I have a couple of functions whose only parameter requirement is that it has some sort of collection that is also growable (i.e. it could be a Queue, List, PriorityQueue, etc.), so I attempted to create the following type alias:

type Frontier = Growable[Node] with TraversableLike[Node, Frontier]

to use with function definitions like so:

def apply(frontier: Frontier) = ???

but the type alias returns the error "Illegal cyclic reference involving type Frontier." Is there any way to get around the illegal cyclic reference to use the type alias or something similar to it?

One solution is to use the following:

def apply[F <: Growable[Node] with TraversableLike[Node, F]](f: F) = ???

but this seems to add unnecessary verbosity when the function definition is doing seemingly the exact same thing as the type alias. The type is also used in other places, so a type alias would greatly increase readability.

Answer 1

From section 4.3 of the spec:

The scope rules for definitions (§4) and type parameters (§4.6) make it possible that a type name appears in its own bound or in its right-hand side. However, it is a static error if a type alias refers recursively to the defined type constructor itself.

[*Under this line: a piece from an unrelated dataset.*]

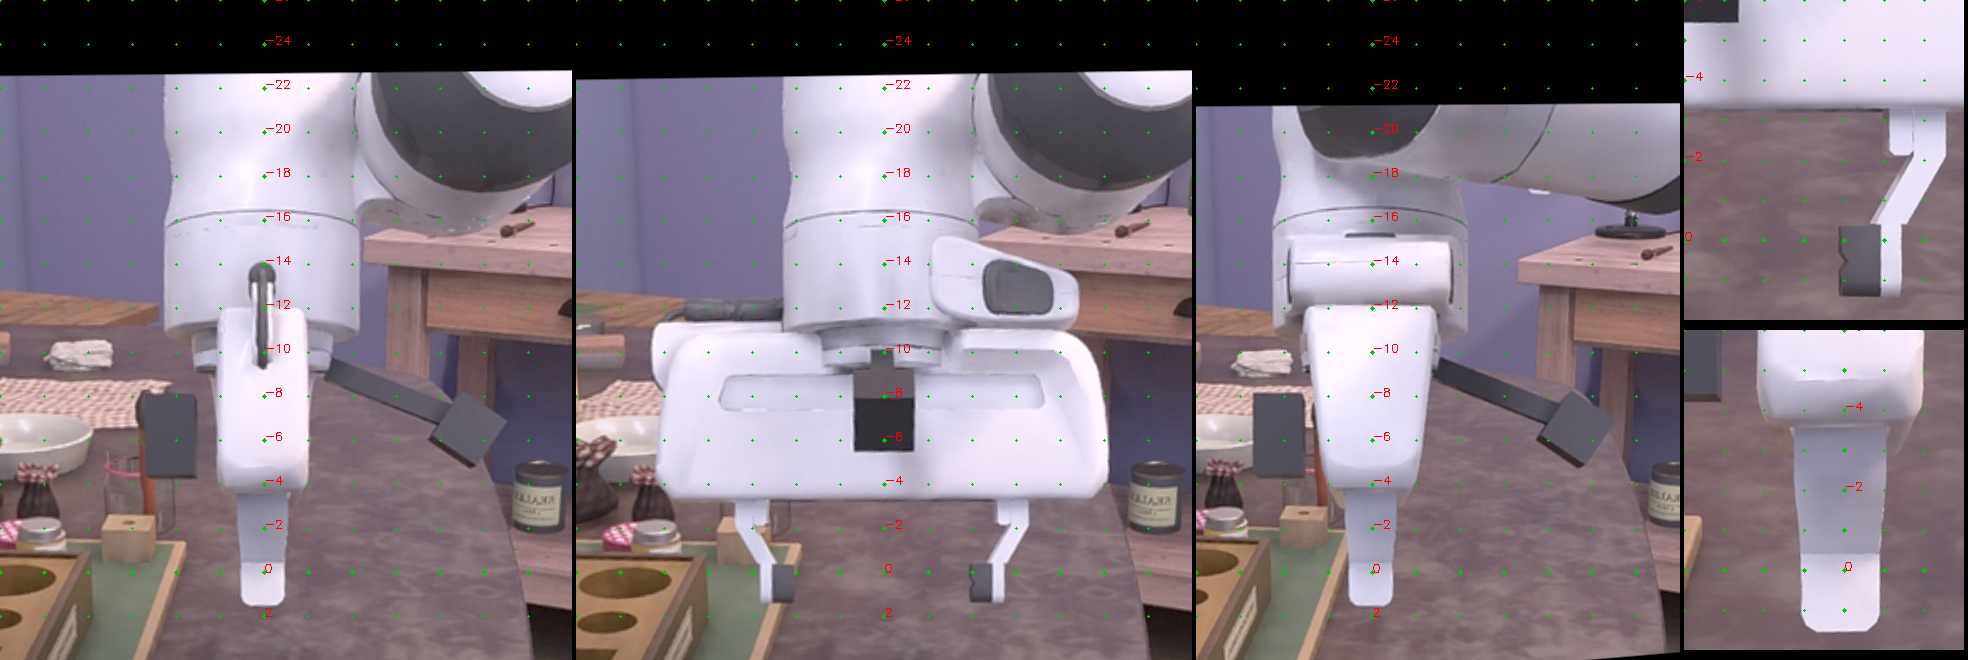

So no, there's no way to do this directly, but you can accomplish much the same thing with a type parameter on the type alias:

type Frontier[F <: Frontier[F]] = Growable[Int] with TraversableLike[Int, F]

Now you just write your apply like this:

def apply[F < Frontier[F]](frontier: F) = ???

Still a more little verbose than your hypothetical first version, but shorter than writing the whole thing out.

You could also just use the wildcard shorthand for an existential type:

type Frontier = Growable[Node] with TraversableLike[Node, _]

Now your first apply will work as it is. You're just saying that there has to be some type that fits that slot, but you don't care what it is.

In this case specifically, though, is there a reason you're not using Traversable[Node] instead? It would accomplish practically the same thing, and isn't parameterized on its representation type.